The country should provide legal security, language teaching, access to work, recognition of useful qualifications and protection against exploitation.

The newcomer should work where able, learn the language, obey the law, develop useful skills and contribute to the society which has received them.

Legal status should bring both opportunity and expectation.

The moral failure lies in offering admission without preparing the person to contribute, or demanding contribution while withholding the means to achieve it.

7. Rights, Duties and Compromise

The same method can be applied to contested questions of rights.

Supporting gay rights benefits people who have historically suffered discrimination, violence, exclusion and interference in private adult life. Equal legal protection is a defensible social good.

Difficulties arise when protection becomes ideological imposition, when disagreement is treated as hatred, or when institutions are required to adopt approved language rather than prevent identifiable harm.

The proper questions are practical:

  • Who is protected?
  • Who may be placed at risk?
  • What freedom is being secured?
  • What freedom may be restricted?
  • Can both interests be accommodated?

Most social conflicts are better addressed through compromise and careful circumspection than through propaganda, denunciation and imposed conformity.

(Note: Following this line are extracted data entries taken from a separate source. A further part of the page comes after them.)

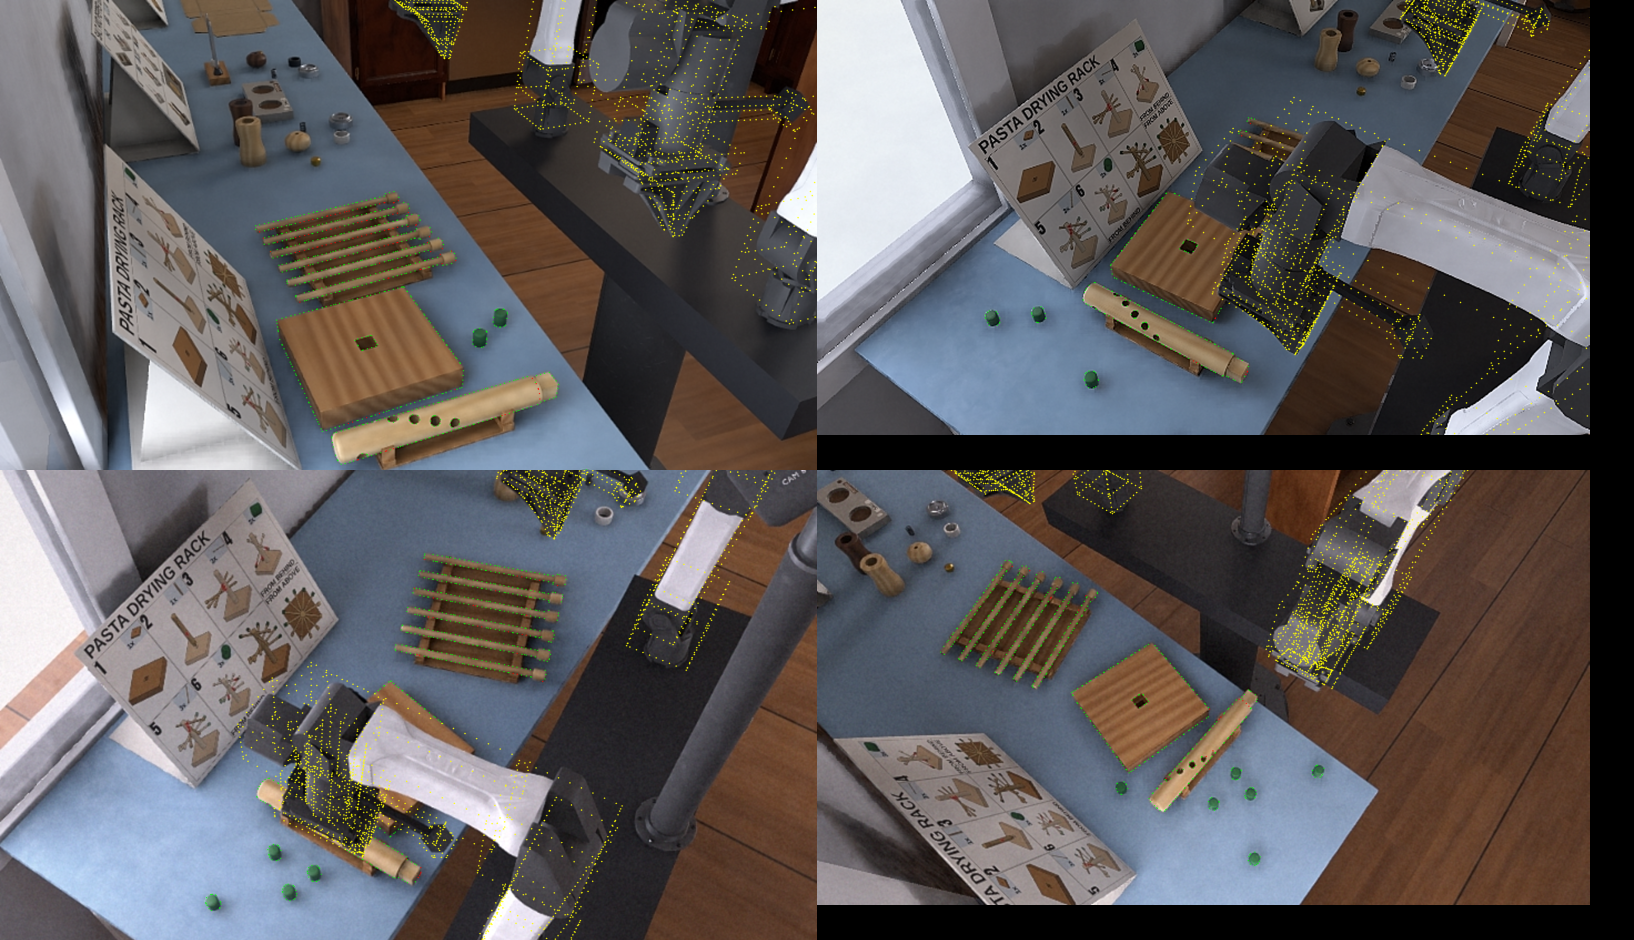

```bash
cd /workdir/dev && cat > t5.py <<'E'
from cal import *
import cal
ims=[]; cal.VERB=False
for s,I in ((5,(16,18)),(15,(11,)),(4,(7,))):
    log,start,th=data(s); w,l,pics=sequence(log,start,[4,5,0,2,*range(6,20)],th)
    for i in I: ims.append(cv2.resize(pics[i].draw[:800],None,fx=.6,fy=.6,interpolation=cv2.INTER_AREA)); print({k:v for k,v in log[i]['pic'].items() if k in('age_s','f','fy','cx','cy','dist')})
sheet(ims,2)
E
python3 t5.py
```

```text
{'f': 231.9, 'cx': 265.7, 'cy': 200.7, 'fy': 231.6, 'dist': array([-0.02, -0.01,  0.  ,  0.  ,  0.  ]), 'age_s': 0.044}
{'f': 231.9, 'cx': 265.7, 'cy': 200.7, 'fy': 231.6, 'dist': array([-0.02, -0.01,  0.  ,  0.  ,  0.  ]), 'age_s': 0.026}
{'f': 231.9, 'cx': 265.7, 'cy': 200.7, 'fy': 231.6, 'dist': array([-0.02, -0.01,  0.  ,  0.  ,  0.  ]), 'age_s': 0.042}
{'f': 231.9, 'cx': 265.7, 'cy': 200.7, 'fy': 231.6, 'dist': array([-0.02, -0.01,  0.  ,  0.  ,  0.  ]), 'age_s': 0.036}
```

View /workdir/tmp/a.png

Rights should protect people from concrete harm. They should not become instruments for compelling universal assent.

8. Jesus and the Economics of Conduct

Moral economics is not wholly alien to the teaching attributed to Jesus.

The Synoptic Gospels repeatedly use the language of debts, wages, stewardship, harvests, households, property, obligation and distribution. The moral life is presented through accounts to be settled, goods to be managed, labourers to be paid and responsibilities to be discharged.

The supernatural framework may no longer persuade us. The underlying questions remain recognisable.

  • What do we owe one another?
  • What should be forgiven?
  • How should wealth be used?
  • Who has been neglected?
  • What happens when power escapes accountability?
  • How should the household be ordered?

Jesus’ teaching can therefore survive the decline of Christian cosmology more readily than the doctrines later constructed around him.

The moral teaching concerns conduct. The later theology concerns metaphysical explanation.

9. Permanence Without Rigidity

Moral economics has some permanence because the basic conditions of human life have some permanence.

  • Resources are limited.
  • Human beings are dependent upon one another.
  • Power is unevenly distributed.
  • Actions have consequences.
  • Needs compete.

The future can be burdened by the decisions of the present.

These facts do not depend upon belief in God, angels, devils, resurrection, sin or atonement.

The principles may remain steady while their application changes. Responsibility, reciprocity, restraint, stewardship and concern for consequences can survive changing knowledge and changing social conditions.

This avoids replacing one rigid system with another.

Moral economics must remain open to evidence. It must be willing to revise its judgements when consequences differ from what was expected. It should distrust moral slogans, whether religious or secular, when they conceal costs or silence disagreement.

10. After the Church

The decline of the institutional Church leaves a moral vacancy.

Secular society has retained many Christian impulses while often losing the framework which once limited and interpreted them. Compassion can become unbounded. Sacrifice can be demanded from other people. Inclusion can become coercive. Guilt can survive after sin has been rejected.

Moral economics offers a possible discipline.

It asks us to retain compassion while considering capacity, to defend rights while recognising competing rights, to offer hospitality while expecting reciprocity, and to preserve responsibility without returning to religious shame.

The Christian cosmology may be passing away. The moral problems it addressed have not passed away.

We still have a household to manage.

The question is how to manage it fairly, responsibly and with full knowledge of the costs.